General Funding Levels

  1. Provide funds sufficient to permit the FEC to continue its role as the agency with exclusive jurisdiction in the administration and enforcement of federal election campaign laws, and to assure that its enforcement keeps pace with the increase in campaign spending. 
  2. Provide direction to the FEC with regard to establishing priorities for campaign regulation in light of current federal budget constraints.

Report

At its Winter meeting in Charleston, South Carolina, the American Bar Association's Standing Committee on Election Law reviewed bills passed in 1993 by both the House and the Senate to amend the Federal Election Campaign Act. Each bill would modify substantially certain of the provisions of existing law and each would add new regulatory initiatives to those enacted in the 1971 Act and subsequent amendments in 1974, 1976 and 1979. The enactment of even a portion of these changes would significantly expand the mandate and strain the current resources of the Federal Election Commission.

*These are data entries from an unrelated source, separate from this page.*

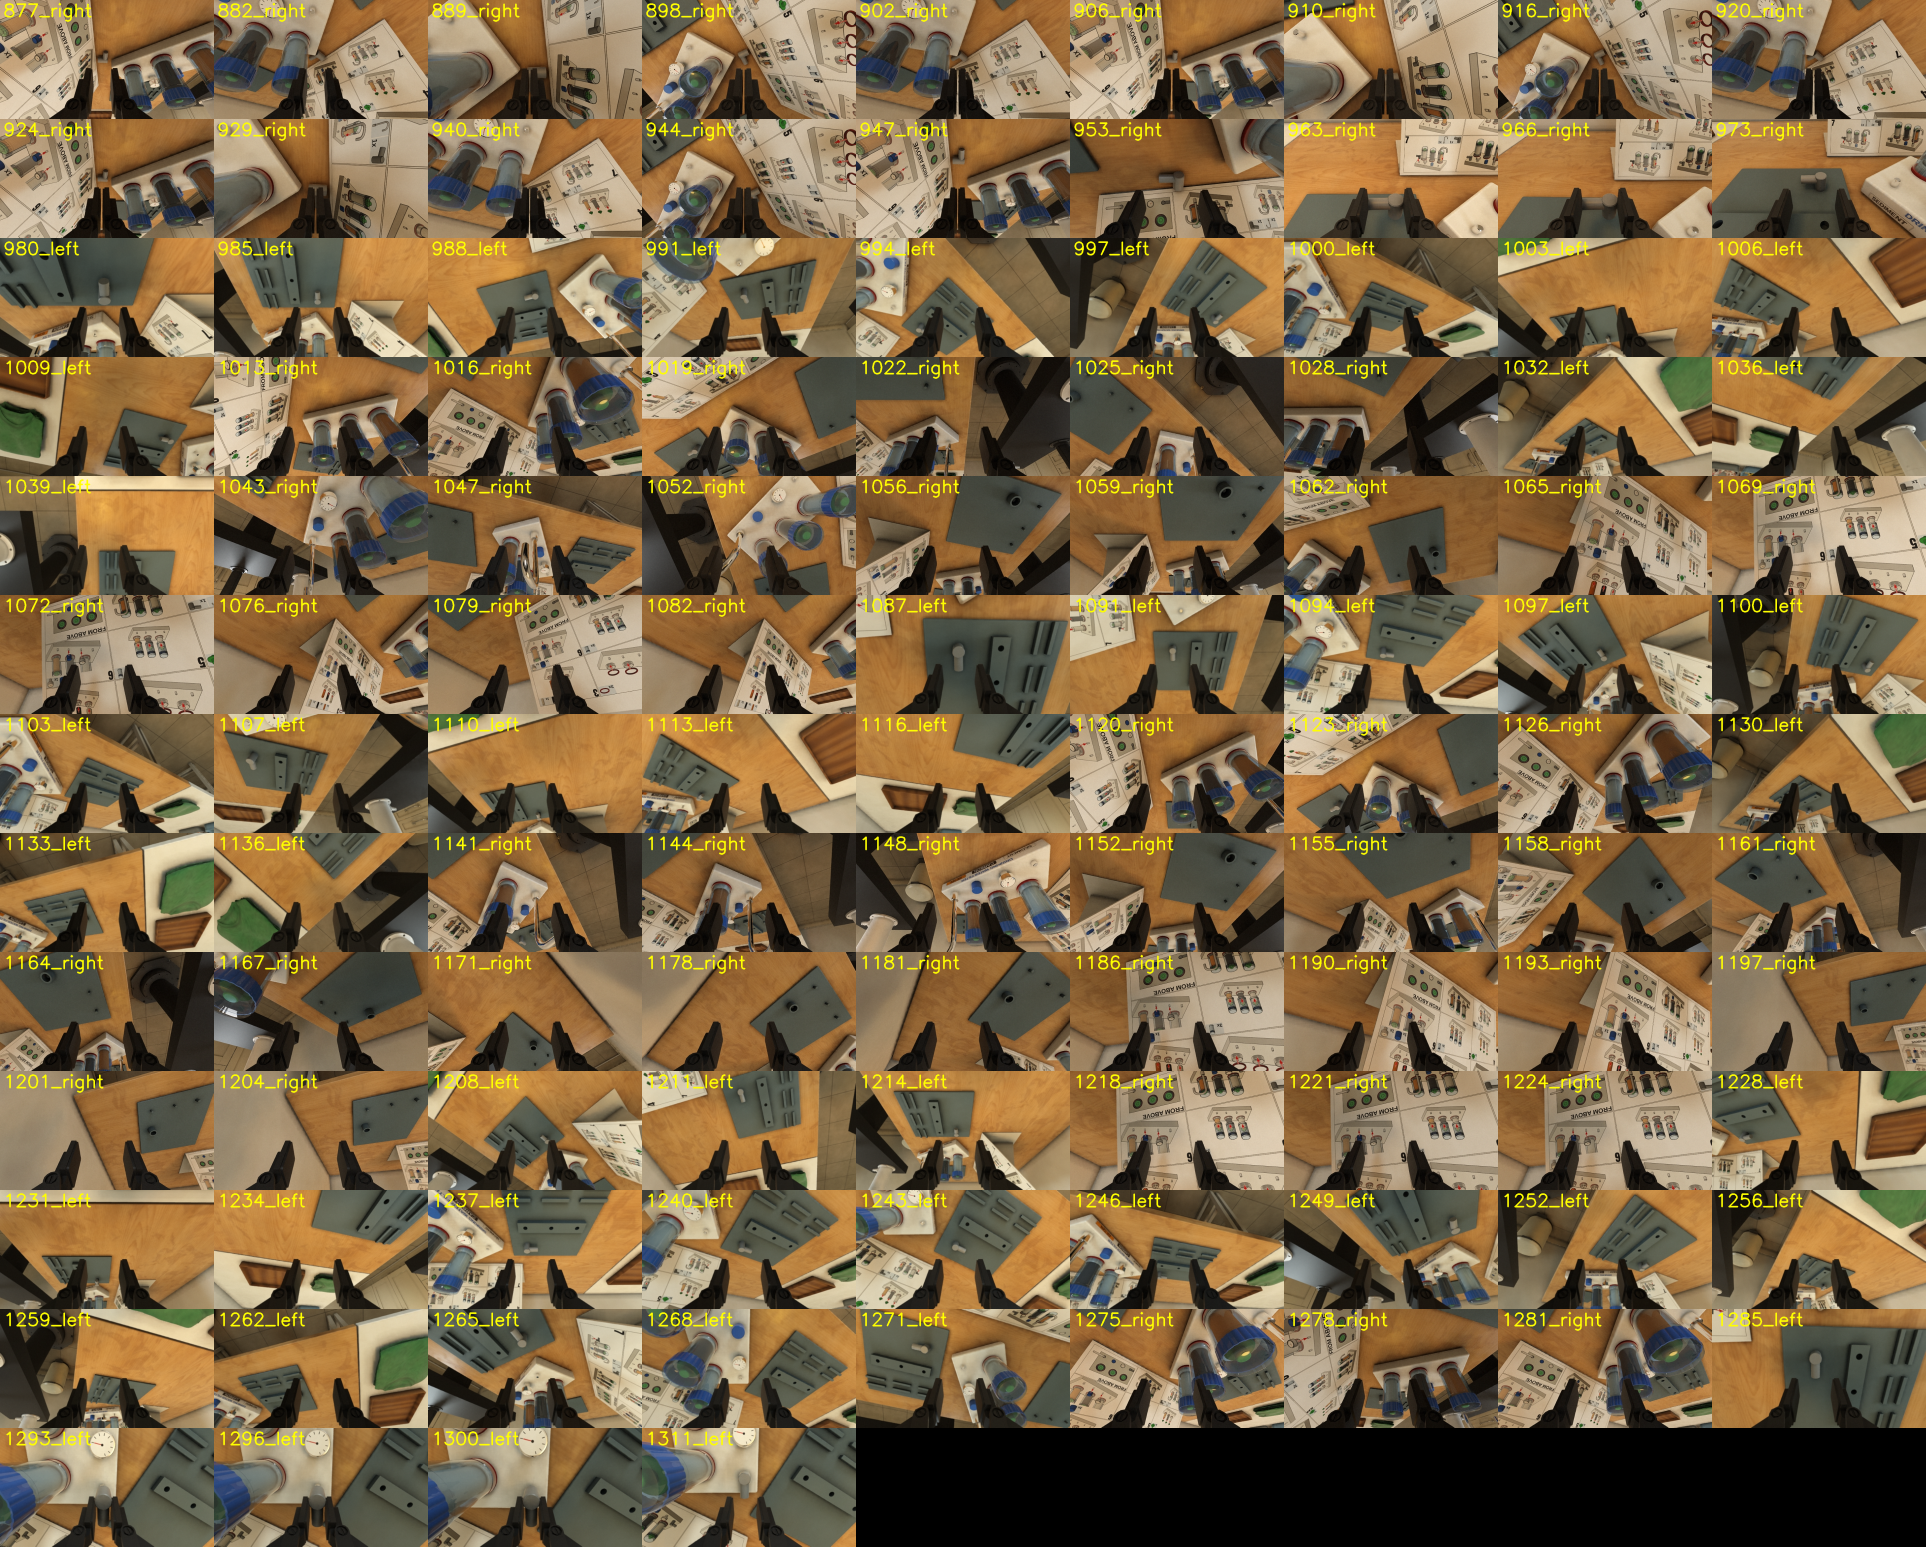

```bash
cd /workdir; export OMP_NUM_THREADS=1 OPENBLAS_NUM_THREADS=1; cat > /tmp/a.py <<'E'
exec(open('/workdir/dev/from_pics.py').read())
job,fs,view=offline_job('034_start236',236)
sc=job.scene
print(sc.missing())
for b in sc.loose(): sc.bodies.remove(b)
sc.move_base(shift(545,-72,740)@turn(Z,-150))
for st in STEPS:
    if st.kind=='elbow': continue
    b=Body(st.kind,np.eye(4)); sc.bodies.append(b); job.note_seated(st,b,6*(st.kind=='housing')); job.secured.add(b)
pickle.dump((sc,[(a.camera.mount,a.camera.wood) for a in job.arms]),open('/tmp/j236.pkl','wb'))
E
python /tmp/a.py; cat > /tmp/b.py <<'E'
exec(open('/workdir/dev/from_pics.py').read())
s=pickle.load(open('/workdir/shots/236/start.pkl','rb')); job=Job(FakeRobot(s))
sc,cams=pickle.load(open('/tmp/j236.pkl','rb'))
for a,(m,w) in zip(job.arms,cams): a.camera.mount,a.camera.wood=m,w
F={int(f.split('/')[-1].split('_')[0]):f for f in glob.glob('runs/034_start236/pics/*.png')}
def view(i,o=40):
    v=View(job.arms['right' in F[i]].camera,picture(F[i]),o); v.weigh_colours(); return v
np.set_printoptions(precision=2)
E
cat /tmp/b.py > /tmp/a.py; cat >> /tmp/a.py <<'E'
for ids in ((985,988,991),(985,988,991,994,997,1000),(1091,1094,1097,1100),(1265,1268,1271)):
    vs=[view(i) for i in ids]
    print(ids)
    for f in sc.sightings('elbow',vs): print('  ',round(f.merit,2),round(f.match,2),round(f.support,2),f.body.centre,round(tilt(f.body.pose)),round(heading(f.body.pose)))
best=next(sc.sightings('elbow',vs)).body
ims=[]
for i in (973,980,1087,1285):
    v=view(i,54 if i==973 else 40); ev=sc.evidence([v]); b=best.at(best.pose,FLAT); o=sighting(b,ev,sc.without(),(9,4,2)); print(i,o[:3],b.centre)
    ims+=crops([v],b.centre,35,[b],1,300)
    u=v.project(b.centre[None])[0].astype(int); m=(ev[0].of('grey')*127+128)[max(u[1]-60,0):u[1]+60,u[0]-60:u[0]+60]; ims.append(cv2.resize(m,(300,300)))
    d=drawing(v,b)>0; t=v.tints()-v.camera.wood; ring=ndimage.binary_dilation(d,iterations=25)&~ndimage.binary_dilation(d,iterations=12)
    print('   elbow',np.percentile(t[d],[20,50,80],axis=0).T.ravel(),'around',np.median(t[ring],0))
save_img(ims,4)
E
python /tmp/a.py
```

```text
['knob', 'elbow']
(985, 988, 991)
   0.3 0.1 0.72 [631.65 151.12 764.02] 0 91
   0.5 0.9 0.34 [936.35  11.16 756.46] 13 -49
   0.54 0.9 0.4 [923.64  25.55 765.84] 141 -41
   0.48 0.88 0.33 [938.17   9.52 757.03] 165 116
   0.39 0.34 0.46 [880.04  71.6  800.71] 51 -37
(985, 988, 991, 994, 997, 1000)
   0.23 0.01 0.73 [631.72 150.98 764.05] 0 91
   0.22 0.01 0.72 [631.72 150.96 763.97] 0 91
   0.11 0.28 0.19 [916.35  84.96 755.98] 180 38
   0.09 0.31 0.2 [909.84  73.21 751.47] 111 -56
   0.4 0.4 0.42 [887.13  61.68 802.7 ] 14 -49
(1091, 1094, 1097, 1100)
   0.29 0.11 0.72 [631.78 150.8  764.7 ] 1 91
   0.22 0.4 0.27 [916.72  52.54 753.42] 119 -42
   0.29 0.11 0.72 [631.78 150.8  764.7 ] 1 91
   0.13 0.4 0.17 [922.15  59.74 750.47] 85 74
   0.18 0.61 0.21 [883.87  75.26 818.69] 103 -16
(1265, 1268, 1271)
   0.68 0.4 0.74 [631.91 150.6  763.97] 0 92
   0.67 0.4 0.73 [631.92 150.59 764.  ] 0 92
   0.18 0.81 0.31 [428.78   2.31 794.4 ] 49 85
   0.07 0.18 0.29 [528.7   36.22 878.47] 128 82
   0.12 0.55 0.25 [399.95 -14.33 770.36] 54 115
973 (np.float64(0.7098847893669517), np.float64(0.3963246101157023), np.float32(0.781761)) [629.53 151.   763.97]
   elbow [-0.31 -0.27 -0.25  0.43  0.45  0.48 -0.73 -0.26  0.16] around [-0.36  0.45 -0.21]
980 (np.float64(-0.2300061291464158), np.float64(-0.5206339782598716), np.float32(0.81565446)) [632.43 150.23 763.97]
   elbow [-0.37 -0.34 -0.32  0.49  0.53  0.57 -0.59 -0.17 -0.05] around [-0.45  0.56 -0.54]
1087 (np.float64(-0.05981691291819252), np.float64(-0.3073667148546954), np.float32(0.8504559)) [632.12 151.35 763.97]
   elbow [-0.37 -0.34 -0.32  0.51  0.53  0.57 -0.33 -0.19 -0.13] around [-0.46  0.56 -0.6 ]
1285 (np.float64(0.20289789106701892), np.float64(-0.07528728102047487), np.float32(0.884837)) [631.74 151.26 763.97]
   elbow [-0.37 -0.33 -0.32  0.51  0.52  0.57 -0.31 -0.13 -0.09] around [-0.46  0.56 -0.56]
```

Neither bill, however, proposed any notable adjustments in the Commission's structure, authority, process or resources. In fact, while the Senate Rules and Administration Committee had reported a bill to the floor with revisions in the Agency's enforcement authority, the Senate concurred unanimously in a proposal to delete those provisions from the bill and develop, if possible, a bipartisan approach to issues presented by the structure and operation of the FEC. By the time our own ABA Committee had met in Charleston, however 1 no word had been received of any such bipartisan effort andnone has been received as of the date of this Report.
 

The Committee concluded that the American Bar Association through this Standing Committee could contribute to Congressional and public consideration of the FEC's role in the enforcement of the campaign finance laws. The subject of agency administration is one particularly appropriate for organized Bar leadership and participation. Further, this subject is central to the basic principles recommended by this Committee and endorsed by the ABA in August 1975, including support for the administration of federal election law by a "single independent agency entrusted with effective enforcement power and the resources to discharge its responsibilities.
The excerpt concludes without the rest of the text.